Financial markets moved quickly after the release of the May employment report. U.S. Treasury yields rose across the curve, reflecting shifting expectations in fixed-income markets following the stronger-than-expected data.

The 10-year Treasury yield rose 5 basis points to 4.534%, while the 2-year yield climbed 9 basis points to 4.153%. At the long end, the 30-year yield advanced 5 basis points to 5.021%, underscoring a broad-based move higher in borrowing costs.

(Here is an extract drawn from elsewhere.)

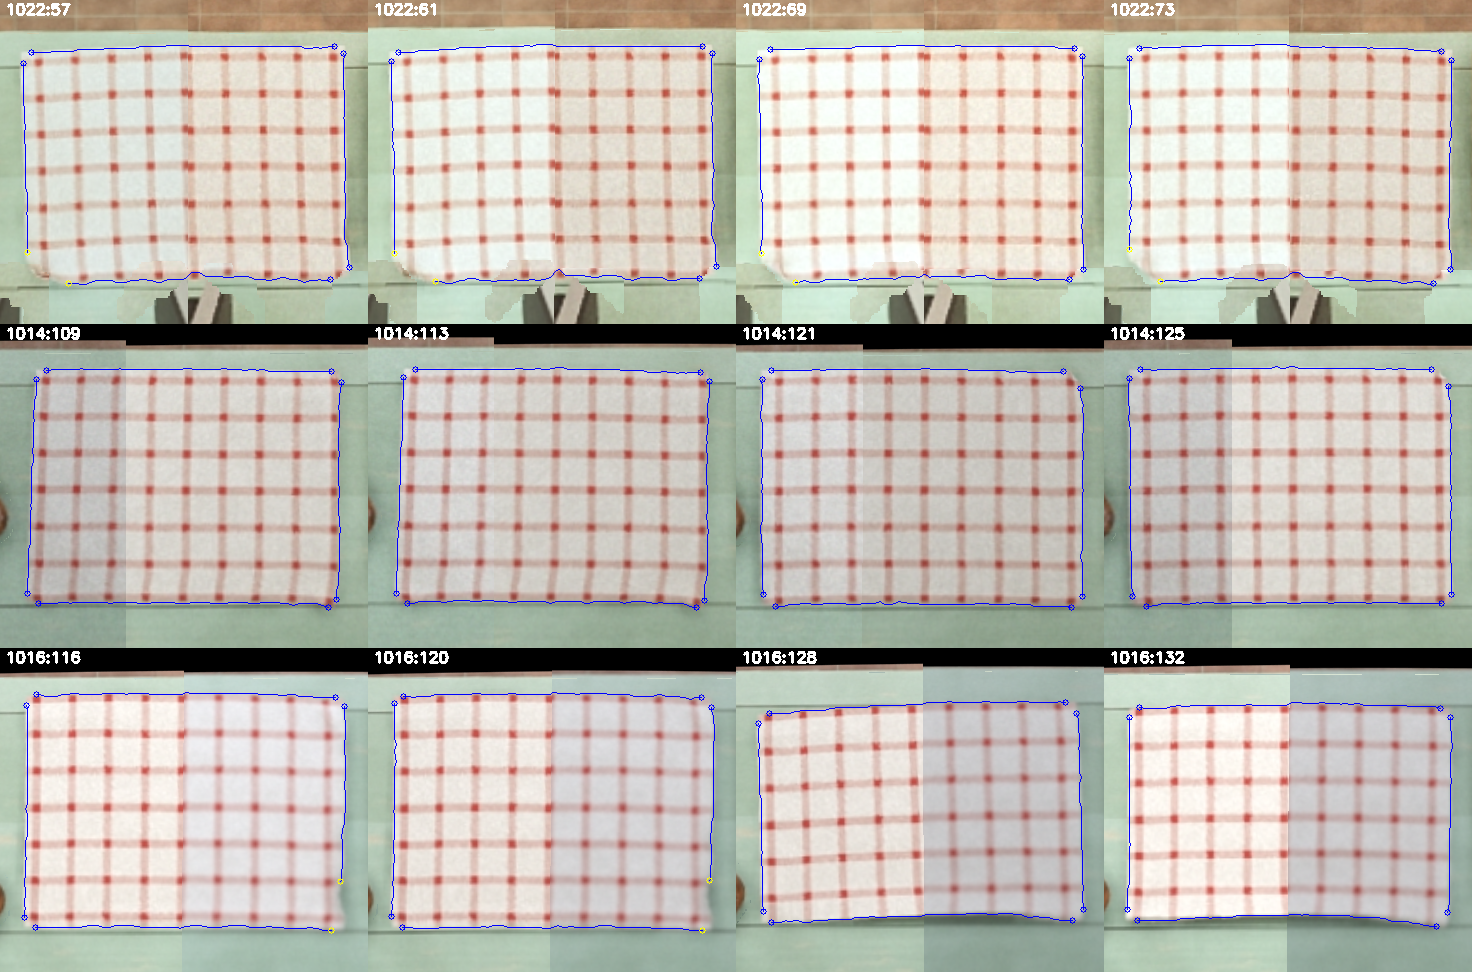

Stock market futures were mostly negative following the payrolls release, signaling investor concern about the implications of firmer labor data and higher yields for equities. The combination of stronger job growth, modest wage gains, and rising interest-rate expectations weighed on sentiment at the start of trading.

Key Takeaways

  • Stronger-than-expected job creation, coupled with upward revisions to prior months, reinforced the view of a resilient U.S. labor market in May 2026.
  • Job growth was concentrated in services such as leisure, hospitality, local government, and health care, while financial activities moved in the opposite direction.
  • Modest but steady wage gains, together with higher Treasury yields and weaker equity futures, highlighted how labor data continued to shape rate expectations and market pricing.